Class Meeting: Sundays 11:00 am EST
First Class: Sunday, January 27, 2019
Class Description: It is clear that in time Vedic religion as it can be discerned in the Rigveda became transformed into a gnostic understanding of reality. This class will focus on Vedism itself, its relation to its linguistic cousins (Hellenism, Zoroastrianism, Heathenism, Roman religion, etc.) and its transformation into Vedanta, Brahminism, and finally, Hinduism. We will examine Vedic religion as an earth-loving and life-affirming Pagan spirituality as well as one that became eclipsed as has much of Paganism elsewhere through concerted attempts to undermine the intrinsic vulnerability of telluric thought – whether because of bids for power and control on the part of a priesthood or through Abrahamic sentiment or both.
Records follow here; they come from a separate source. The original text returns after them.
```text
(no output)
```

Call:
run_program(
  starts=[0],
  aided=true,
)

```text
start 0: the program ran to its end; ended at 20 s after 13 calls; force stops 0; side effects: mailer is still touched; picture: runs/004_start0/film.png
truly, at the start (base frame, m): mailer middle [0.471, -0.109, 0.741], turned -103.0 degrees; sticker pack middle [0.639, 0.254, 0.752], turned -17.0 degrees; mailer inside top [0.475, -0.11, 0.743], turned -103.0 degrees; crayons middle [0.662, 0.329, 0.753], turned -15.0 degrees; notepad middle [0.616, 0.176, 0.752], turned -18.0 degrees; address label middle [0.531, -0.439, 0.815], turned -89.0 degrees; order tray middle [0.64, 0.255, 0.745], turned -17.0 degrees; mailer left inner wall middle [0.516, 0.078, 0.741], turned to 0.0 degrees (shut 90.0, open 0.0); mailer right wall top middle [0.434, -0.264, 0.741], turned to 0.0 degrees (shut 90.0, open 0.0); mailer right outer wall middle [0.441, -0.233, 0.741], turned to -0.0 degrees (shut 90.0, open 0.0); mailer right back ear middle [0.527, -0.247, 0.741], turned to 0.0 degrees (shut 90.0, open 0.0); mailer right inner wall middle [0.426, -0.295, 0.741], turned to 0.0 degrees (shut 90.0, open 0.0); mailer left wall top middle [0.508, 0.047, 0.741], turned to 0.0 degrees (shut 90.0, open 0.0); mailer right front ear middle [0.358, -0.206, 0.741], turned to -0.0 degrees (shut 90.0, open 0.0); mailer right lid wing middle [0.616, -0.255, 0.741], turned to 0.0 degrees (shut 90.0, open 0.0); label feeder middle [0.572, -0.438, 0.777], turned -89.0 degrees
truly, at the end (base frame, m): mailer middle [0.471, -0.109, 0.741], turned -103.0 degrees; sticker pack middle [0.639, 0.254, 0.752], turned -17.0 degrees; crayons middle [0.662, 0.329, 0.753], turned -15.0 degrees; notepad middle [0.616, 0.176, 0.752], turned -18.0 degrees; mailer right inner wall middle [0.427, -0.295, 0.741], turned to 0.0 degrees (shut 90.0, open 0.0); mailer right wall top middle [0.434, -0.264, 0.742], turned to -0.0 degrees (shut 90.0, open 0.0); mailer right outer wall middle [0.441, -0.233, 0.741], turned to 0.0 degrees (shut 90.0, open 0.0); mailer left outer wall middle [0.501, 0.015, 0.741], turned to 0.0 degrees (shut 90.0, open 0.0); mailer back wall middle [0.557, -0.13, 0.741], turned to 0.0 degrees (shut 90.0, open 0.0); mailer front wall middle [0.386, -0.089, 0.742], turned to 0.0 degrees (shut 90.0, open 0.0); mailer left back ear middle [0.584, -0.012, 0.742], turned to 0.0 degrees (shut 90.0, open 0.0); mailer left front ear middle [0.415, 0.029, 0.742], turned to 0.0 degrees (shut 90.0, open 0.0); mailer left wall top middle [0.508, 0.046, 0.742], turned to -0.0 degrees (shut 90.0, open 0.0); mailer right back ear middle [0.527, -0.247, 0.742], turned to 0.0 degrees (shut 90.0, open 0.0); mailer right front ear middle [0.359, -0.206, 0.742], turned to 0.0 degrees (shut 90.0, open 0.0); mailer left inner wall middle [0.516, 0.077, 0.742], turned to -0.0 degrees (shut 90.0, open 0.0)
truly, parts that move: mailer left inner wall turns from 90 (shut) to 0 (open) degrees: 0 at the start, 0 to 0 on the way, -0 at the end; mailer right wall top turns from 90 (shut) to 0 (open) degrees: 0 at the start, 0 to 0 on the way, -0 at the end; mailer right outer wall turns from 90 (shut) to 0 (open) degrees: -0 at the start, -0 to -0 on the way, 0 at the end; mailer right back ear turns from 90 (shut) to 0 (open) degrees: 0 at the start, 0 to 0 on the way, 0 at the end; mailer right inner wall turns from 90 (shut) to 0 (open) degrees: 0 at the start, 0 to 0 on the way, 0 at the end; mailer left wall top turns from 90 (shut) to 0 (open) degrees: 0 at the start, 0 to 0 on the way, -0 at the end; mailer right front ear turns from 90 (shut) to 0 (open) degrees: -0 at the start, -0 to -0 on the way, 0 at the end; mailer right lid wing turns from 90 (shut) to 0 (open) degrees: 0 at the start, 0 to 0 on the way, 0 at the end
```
In short, what is the more original this-worldly understanding and practice of the Vedic peoples before the Hindu reworking that grew out of them? Finally, what is or can be the importance of Vedic nature religion vis-à-vis today’s awareness of nature and contemporary environmentalism?
Required Reading:
Chattopadhya, Debprasad, Lokayata: A Study in Ancient Indian Materialism (New Delhi: People’s Publishing House/Tarun Sengupta, 1959, 3rd ed., 1973).
Macdonell, A.A. Vedic Mythology (Strassburg: De Gruyter, 1989; reprint in 1974 by Motilal Banarsidass, Delhi).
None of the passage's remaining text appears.